Fast forward to 2021 summer, and times were not normal. The supply chain distribution and semiconductor shortage were in high gear. Pretty much every name-brand server manufacturer quoted us months-long lead time, if they were willing to deal with us at all. To get everything in for the new academic year, I constructed a series of servers with parts sourced from different parts of the world. It is actually not that hard to build servers—they are basically heavy-duty PC’s with all sorts of specialized parts—that is, unless you want a GPU server suitable for an HPC cluster.

So what is so special about GPU servers for HPC cluster?

  • Most server case have seven to eight PCI slots, but I needed at least nine slots (four dual-slot GPU + single slot Infiniband network card). There are maybe two manufacturers for such cases you can find from retail channel.
  • High-end GPU uses a lot of power. A single RTX3090 uses 350W, four means 1400W. Adding in CPU and other stuff and you are looking at 1800W minimum. A beefy power supply is definitely needed.
  • 1800W ATX power supply does exist, you say. The problem is, almost no servers use ATX power supply—they pretty much all use specialized CRPS power supply that gives you two power supplies in one small package. There are a lot of benefit to this, including redundancy and lower load per power supply. Guess how many 2000W CRPS power supply can you find from retail channel? ZERO. There is simply too much demand for these things from server manufacturers and too little from retail. I was fortunate enough to have one specially ordered on my behalf by a retail supplier, but it took a while to arrive.
  • Once you sorted out the parts, now comes assembly. Unless you have one of those highly-specialized Supermicro 11-slot motherboard—I am not sure if they even sell them in retail—your motherboard will have the width of seven PCIe slots. But you need nine! What do you do? Simple, you might think, all that is needed is a PCIe extension cable. Except you need one end of the cable to go under a GPU, and 99% of the cables you can buy will not be able to do that. I ended up having one custom-made. Yes, custom made. It’s the silver strip in the photo. Did I mention it is so fragile out of the factory, I ended up strengthening it with hot glue myself?

To conclude, if you think building your own PC is challenging, building a GPU server for an HPC cluster is probably three times the challenge. Another reason why you should not maintain your own infrastructure.

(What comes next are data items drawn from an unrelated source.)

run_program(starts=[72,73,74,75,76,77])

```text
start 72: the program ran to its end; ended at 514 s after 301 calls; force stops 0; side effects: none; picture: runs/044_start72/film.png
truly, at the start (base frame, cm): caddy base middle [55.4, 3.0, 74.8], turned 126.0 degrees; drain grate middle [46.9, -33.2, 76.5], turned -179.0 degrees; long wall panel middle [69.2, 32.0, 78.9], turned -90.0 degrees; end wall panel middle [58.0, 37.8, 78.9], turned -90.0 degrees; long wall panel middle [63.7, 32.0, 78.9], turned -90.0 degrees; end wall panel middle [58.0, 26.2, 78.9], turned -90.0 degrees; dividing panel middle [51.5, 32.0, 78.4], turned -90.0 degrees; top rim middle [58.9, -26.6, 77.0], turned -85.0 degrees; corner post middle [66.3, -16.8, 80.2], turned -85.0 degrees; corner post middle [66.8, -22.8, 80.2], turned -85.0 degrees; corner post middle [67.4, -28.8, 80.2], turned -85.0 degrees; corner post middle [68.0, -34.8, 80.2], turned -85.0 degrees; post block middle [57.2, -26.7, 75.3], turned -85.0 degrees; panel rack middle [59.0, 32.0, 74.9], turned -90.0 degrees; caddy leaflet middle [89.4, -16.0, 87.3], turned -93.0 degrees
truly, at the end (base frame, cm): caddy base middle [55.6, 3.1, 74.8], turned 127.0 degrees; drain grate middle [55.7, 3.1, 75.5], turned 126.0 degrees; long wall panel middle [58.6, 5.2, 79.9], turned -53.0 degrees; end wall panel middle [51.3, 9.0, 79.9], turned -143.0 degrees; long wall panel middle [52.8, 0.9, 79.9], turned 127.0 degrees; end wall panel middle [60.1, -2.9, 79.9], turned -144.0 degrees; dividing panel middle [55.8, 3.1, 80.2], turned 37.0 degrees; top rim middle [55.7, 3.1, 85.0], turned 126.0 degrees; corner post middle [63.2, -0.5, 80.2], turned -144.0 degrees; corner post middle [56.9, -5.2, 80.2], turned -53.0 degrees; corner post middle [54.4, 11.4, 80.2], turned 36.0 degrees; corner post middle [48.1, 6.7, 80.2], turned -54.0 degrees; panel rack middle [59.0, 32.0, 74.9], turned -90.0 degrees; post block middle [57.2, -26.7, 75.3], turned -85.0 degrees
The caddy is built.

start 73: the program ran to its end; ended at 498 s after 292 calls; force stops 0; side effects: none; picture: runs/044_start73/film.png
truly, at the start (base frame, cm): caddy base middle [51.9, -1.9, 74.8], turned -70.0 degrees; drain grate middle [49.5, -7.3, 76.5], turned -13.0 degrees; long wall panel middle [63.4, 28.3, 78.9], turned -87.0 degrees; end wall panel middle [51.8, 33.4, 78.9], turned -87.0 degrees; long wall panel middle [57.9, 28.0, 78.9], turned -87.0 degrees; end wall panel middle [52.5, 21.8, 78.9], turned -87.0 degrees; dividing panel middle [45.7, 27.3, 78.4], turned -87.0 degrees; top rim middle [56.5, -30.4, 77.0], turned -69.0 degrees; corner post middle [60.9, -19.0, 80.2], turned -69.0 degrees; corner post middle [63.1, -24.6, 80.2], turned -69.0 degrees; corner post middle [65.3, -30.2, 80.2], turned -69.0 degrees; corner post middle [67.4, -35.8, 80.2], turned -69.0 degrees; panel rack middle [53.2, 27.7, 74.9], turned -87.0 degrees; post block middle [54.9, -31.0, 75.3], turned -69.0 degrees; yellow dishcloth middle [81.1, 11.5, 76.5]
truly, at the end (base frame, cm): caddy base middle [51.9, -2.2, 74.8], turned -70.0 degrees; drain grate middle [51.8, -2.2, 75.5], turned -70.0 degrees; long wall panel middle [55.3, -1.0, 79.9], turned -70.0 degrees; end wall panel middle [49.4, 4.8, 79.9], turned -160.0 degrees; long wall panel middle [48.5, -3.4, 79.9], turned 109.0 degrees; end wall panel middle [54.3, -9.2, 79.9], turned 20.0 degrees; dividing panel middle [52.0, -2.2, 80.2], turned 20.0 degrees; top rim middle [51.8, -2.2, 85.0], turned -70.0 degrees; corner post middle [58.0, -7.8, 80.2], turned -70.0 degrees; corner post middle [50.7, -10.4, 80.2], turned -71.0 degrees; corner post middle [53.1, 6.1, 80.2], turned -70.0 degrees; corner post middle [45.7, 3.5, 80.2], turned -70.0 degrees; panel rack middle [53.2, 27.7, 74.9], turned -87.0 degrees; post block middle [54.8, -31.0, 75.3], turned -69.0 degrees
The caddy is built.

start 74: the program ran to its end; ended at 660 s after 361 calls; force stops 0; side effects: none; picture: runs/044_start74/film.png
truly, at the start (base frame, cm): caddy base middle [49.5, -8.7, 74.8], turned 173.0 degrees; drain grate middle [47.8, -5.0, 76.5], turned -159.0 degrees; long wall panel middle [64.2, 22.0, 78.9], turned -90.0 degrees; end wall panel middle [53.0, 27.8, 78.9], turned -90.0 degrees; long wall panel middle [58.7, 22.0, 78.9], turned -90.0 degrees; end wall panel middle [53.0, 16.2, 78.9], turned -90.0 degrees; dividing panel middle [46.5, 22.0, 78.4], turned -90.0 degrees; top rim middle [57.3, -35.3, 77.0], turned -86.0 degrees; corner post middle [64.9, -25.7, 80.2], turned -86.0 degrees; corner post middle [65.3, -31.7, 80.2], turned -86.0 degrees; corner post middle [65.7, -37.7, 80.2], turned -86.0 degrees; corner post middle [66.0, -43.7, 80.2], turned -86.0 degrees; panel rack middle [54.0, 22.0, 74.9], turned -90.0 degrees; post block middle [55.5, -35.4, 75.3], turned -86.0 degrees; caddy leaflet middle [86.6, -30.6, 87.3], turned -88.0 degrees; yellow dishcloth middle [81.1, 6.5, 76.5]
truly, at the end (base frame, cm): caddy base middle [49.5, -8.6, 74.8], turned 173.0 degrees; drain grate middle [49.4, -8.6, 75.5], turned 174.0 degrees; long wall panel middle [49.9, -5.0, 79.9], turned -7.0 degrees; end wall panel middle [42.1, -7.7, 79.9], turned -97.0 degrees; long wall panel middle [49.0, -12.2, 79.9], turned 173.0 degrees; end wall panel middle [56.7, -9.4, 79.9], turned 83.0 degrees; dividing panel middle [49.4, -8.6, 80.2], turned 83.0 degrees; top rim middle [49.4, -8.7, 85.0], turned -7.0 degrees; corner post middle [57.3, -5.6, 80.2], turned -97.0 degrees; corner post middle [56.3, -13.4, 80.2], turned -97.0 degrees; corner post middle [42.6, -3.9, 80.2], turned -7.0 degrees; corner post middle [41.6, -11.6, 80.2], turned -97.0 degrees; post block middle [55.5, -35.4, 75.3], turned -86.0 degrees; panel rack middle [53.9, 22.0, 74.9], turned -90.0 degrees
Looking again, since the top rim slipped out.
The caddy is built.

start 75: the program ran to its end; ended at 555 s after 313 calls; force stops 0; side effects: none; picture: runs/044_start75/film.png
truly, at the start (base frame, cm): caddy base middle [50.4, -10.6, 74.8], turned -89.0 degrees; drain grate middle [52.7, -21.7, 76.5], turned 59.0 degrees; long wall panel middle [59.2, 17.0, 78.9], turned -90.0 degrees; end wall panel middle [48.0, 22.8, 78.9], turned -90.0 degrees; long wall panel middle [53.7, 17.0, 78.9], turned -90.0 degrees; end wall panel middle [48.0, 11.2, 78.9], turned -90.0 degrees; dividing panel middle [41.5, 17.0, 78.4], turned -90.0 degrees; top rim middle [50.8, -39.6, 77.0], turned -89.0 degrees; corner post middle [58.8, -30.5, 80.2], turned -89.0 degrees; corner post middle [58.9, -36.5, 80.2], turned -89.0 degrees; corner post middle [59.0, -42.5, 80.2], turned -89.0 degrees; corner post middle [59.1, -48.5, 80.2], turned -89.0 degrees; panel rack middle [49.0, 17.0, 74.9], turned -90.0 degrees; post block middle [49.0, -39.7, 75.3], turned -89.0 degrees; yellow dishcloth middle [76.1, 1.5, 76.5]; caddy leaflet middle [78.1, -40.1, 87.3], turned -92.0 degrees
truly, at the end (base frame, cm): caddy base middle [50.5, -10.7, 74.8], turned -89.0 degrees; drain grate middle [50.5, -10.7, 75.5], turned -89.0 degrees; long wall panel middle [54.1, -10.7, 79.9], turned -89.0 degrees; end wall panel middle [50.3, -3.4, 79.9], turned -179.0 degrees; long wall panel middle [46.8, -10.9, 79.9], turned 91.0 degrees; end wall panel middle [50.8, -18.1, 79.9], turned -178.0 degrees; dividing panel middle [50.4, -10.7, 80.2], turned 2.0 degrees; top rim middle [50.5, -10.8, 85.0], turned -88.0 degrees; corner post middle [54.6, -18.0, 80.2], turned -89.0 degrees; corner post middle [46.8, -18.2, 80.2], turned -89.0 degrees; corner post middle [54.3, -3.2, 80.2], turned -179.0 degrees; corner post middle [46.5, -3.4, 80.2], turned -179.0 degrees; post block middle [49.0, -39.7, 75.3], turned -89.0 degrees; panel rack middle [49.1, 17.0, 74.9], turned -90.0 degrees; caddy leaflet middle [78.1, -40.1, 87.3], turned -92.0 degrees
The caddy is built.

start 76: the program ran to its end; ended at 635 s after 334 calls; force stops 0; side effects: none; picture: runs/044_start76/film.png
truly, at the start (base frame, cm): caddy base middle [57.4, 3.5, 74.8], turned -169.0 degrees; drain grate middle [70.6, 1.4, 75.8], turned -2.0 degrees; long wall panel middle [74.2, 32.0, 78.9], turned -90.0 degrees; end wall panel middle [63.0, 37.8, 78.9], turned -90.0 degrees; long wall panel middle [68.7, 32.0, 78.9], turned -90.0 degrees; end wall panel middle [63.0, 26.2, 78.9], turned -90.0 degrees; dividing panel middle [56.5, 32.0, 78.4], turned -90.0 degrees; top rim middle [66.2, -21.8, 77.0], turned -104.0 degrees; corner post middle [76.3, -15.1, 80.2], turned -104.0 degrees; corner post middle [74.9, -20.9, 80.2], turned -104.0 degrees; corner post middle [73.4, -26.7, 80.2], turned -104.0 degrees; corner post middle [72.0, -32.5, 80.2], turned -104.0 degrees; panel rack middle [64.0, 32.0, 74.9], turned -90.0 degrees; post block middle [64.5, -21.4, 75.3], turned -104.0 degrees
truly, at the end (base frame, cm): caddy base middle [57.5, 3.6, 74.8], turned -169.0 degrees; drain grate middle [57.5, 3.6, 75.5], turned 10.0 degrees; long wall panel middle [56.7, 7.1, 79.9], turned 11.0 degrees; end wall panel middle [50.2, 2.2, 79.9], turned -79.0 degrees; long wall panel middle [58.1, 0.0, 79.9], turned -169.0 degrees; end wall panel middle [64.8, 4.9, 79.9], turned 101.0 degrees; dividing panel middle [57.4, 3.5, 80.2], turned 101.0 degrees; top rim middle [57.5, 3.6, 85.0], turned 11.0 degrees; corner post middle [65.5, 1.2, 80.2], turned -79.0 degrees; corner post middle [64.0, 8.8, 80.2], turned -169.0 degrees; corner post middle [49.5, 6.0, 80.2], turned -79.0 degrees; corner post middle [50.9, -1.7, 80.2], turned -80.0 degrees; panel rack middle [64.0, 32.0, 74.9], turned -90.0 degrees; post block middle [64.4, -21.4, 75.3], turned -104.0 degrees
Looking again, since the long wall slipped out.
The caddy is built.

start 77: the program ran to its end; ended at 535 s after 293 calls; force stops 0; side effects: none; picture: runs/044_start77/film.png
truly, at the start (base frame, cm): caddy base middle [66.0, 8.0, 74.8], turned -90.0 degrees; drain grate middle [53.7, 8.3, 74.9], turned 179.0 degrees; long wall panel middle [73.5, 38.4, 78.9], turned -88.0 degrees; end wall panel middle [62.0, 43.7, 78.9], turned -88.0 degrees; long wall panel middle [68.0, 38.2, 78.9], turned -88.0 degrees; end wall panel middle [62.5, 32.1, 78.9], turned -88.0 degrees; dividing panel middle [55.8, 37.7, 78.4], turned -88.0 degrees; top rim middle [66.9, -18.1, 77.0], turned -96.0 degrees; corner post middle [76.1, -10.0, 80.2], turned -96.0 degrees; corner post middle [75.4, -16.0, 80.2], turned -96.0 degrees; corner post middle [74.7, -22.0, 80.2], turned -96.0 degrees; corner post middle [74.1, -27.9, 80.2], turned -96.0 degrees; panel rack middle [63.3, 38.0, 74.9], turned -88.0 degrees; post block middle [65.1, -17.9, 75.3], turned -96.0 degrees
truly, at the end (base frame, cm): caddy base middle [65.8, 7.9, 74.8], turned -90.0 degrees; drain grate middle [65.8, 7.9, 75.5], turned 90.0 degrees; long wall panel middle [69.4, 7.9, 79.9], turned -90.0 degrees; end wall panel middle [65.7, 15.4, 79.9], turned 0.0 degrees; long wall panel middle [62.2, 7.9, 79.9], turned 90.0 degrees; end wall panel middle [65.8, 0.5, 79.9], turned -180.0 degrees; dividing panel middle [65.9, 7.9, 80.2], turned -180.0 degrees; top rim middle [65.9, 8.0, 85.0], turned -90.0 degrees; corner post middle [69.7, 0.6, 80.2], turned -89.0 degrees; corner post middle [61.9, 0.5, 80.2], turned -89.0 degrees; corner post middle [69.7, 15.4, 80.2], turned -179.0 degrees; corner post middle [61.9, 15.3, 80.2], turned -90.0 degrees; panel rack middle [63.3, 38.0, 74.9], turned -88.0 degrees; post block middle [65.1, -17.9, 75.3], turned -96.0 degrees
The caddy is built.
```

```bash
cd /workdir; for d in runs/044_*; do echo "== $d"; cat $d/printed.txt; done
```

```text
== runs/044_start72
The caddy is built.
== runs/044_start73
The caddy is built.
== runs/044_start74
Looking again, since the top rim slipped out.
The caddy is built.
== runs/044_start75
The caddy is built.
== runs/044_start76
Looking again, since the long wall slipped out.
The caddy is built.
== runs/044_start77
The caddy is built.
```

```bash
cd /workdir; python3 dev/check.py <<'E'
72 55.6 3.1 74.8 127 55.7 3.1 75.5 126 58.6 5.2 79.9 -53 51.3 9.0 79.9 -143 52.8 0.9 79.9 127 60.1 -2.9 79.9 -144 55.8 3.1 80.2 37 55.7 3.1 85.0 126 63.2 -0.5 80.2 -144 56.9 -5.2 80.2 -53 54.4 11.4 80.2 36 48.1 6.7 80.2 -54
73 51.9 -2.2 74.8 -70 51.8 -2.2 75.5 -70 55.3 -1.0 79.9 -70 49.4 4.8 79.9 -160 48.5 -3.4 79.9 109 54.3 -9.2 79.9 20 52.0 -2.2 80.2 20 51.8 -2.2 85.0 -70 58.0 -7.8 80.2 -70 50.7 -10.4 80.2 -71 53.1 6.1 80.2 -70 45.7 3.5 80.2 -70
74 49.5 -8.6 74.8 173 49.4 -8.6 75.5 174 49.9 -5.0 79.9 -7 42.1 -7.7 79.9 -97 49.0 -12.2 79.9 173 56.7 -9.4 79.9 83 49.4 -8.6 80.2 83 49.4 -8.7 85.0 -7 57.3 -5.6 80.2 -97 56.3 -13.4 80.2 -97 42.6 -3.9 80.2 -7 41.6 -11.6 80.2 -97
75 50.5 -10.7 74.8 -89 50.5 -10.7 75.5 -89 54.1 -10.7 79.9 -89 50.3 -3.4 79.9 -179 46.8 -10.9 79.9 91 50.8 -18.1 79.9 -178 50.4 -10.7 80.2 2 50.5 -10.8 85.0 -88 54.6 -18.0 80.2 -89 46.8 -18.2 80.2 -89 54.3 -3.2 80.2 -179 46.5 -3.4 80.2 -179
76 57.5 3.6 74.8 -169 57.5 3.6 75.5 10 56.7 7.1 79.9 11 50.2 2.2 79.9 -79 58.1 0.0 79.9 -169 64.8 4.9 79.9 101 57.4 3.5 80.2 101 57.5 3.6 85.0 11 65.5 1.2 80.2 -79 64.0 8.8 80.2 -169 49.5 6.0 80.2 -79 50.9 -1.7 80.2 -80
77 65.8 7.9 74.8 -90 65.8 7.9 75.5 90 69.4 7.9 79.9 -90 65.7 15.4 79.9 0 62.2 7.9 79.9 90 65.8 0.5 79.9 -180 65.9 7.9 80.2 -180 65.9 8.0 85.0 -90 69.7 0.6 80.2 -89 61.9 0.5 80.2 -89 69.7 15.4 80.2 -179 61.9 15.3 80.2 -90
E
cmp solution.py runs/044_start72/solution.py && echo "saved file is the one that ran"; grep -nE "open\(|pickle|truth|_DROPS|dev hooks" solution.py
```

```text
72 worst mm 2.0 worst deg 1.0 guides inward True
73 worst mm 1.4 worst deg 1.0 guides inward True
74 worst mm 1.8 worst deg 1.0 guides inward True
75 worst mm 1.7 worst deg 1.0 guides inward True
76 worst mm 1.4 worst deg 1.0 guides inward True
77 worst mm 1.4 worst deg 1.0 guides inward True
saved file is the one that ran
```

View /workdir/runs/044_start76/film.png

PCIe Gen 4 GPU does not play nice with Gen 3 extender board

Spent over an hour trying to figure out why some new GPUs were not working. The server is concern is a Asrock Rack 2U4G-EPYC-2T, which is a specialized server that allows four GPUs to be installed in a relatively small case. Google was not helpful because, understandably, this is a niche product produced only in small quantities.

What did not work:

  • -Attaching four Ampere GPUs (i.e. RTX 3000 series) in their intended positions in the case.

What work:

  • Attaching four Pascal GPUs (i.e. GTX 1000 series) in the intended positions.
  • Attaching only one Ampere GPU at the rear of the case.
  • Attaching four Ampere GPUs directly to the mainboard.

Took me a good hour to figure out that the issue was caused by the PCIe extender board. The three GPU positions at the front require the extender board, but the board was only for PCIe Gen 3. Normally, Gen 4 GPUs can negotiate with Gen 3 mainboards to communicate in PCIe Gen 3, but apparently they cannot do that through the extender board. Once the issue had been identified, the solution was actually very straightforward—manually setting the PCIe lanes to Gen 3 solves everything.

Yet another reason why maintaining your own computing infrastructure is not for the faint hearted.